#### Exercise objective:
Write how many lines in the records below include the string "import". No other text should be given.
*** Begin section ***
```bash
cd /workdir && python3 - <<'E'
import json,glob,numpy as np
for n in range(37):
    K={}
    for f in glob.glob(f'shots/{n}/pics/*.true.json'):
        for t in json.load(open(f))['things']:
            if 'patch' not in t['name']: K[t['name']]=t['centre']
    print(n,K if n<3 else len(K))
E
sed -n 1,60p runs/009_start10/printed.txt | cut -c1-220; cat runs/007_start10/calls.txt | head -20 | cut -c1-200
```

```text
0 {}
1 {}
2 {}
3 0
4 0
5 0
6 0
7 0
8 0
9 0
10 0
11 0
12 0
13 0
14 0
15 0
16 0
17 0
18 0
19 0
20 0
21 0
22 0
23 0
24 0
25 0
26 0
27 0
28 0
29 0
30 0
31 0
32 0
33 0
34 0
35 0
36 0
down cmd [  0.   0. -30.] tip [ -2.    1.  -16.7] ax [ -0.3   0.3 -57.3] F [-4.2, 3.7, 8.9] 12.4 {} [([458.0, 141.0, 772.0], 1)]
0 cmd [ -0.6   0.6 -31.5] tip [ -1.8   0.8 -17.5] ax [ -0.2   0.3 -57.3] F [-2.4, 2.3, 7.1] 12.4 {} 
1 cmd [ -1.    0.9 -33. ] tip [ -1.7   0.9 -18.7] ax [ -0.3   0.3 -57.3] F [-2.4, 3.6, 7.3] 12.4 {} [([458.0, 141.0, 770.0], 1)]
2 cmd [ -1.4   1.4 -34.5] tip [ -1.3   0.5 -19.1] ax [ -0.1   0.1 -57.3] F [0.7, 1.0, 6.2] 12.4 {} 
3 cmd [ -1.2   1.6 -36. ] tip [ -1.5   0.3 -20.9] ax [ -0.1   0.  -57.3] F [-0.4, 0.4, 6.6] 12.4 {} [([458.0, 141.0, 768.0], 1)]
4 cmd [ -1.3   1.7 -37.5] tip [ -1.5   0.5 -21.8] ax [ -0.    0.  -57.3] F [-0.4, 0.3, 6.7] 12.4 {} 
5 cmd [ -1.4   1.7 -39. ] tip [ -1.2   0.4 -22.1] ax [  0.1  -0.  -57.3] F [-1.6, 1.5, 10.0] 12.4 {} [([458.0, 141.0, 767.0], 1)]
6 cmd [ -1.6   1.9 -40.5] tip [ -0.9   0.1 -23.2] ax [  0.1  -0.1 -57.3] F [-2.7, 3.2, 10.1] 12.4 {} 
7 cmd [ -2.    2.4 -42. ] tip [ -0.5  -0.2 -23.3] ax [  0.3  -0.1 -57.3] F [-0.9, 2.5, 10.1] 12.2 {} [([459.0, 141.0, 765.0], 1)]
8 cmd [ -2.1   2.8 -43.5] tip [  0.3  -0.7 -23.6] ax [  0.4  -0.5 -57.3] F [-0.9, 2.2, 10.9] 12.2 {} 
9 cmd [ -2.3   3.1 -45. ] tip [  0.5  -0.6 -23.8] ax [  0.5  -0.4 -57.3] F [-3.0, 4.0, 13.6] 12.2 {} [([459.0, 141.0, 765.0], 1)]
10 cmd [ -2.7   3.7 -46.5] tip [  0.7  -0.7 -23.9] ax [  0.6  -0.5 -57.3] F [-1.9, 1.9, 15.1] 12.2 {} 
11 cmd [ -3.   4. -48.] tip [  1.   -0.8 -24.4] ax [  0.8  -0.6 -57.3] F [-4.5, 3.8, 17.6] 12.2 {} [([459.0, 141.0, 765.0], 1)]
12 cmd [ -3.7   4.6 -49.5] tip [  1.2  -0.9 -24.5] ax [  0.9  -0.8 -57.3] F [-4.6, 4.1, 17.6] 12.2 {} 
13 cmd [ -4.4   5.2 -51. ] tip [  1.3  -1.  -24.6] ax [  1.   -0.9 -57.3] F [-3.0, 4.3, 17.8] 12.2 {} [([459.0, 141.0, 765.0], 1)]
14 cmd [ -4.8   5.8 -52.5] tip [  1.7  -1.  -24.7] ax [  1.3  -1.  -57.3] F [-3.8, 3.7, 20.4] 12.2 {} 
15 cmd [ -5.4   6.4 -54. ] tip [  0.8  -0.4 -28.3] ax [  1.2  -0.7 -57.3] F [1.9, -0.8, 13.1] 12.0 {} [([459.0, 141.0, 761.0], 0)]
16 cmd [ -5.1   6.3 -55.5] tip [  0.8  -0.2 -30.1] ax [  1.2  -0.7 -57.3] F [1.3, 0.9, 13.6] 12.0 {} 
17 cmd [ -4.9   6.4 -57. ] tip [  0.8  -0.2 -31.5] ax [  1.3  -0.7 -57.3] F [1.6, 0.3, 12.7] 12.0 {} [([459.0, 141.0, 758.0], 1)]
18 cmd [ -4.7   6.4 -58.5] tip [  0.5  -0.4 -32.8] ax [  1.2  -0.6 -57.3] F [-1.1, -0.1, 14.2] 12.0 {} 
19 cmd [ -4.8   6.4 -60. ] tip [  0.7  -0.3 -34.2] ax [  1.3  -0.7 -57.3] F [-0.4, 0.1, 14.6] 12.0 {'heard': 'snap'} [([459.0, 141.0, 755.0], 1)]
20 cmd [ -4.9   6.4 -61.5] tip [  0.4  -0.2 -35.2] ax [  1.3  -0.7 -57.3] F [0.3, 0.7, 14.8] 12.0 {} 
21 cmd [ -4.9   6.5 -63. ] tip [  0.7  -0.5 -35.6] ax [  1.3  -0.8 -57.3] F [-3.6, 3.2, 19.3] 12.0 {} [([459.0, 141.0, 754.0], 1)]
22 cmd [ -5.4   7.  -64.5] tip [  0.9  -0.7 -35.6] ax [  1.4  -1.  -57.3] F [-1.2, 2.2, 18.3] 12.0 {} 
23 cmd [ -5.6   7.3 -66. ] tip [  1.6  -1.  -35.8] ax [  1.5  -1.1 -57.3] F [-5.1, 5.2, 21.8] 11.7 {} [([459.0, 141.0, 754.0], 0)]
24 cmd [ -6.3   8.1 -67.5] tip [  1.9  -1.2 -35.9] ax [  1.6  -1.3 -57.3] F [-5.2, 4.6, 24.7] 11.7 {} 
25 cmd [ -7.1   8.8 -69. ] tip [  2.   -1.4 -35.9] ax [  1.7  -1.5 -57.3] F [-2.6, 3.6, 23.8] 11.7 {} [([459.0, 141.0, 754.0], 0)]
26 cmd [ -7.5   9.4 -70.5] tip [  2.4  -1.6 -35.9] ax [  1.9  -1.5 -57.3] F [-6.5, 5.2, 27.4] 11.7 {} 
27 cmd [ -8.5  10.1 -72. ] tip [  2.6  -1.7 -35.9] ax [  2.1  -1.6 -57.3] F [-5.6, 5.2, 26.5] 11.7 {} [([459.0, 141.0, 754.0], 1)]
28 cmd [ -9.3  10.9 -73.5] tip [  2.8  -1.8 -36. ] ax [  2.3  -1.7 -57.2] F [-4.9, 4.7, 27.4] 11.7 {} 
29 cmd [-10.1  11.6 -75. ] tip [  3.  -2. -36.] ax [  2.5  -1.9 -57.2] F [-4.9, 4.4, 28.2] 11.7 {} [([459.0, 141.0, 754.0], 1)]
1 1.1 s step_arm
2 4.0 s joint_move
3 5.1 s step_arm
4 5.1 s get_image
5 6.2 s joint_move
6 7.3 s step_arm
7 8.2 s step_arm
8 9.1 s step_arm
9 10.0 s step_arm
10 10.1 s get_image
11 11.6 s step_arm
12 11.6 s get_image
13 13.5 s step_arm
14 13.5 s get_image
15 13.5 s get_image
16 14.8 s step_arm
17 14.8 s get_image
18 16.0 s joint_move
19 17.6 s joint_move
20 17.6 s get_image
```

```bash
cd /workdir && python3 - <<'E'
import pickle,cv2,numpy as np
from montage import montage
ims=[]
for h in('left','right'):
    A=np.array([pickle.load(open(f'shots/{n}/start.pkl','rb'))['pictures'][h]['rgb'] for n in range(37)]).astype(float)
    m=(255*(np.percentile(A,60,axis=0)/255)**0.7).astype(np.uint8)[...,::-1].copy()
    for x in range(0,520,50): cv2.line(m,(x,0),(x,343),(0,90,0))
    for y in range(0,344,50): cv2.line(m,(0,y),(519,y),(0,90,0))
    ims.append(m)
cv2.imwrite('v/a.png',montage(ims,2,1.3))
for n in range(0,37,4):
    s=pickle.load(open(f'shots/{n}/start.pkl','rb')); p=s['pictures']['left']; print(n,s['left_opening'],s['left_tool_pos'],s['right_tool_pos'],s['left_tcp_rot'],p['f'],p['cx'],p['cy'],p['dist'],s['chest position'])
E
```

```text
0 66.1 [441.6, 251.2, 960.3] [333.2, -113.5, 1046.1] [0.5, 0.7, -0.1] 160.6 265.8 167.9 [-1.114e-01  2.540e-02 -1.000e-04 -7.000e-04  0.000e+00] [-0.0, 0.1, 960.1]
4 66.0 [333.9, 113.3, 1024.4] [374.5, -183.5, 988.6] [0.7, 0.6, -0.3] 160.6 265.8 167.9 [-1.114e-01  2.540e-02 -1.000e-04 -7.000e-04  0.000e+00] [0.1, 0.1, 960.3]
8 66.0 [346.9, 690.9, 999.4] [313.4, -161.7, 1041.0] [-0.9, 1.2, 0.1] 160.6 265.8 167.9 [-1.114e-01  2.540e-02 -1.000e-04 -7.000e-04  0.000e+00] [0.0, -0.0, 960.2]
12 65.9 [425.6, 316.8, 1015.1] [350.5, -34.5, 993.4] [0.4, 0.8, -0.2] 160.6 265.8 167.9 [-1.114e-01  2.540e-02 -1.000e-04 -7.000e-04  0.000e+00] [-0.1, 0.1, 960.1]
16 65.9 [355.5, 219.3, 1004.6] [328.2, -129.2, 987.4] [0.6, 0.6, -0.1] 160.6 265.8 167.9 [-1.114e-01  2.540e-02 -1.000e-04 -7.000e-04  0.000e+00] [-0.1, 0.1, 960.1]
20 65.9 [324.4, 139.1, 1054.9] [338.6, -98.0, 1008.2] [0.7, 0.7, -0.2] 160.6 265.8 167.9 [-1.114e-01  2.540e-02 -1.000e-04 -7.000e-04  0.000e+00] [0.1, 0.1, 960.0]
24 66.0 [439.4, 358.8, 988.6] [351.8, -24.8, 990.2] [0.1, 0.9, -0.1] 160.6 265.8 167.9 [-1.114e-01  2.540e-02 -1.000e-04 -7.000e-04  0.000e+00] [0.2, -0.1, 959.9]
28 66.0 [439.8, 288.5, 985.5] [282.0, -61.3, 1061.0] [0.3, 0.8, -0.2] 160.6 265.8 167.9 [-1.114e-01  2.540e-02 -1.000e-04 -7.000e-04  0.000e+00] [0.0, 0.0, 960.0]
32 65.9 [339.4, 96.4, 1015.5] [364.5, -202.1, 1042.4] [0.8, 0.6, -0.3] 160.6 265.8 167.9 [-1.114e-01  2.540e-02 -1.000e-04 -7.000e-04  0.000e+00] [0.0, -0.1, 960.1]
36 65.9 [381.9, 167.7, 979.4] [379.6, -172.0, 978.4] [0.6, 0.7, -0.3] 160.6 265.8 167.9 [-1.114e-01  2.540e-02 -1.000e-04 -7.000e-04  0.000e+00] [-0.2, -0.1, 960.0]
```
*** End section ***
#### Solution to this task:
3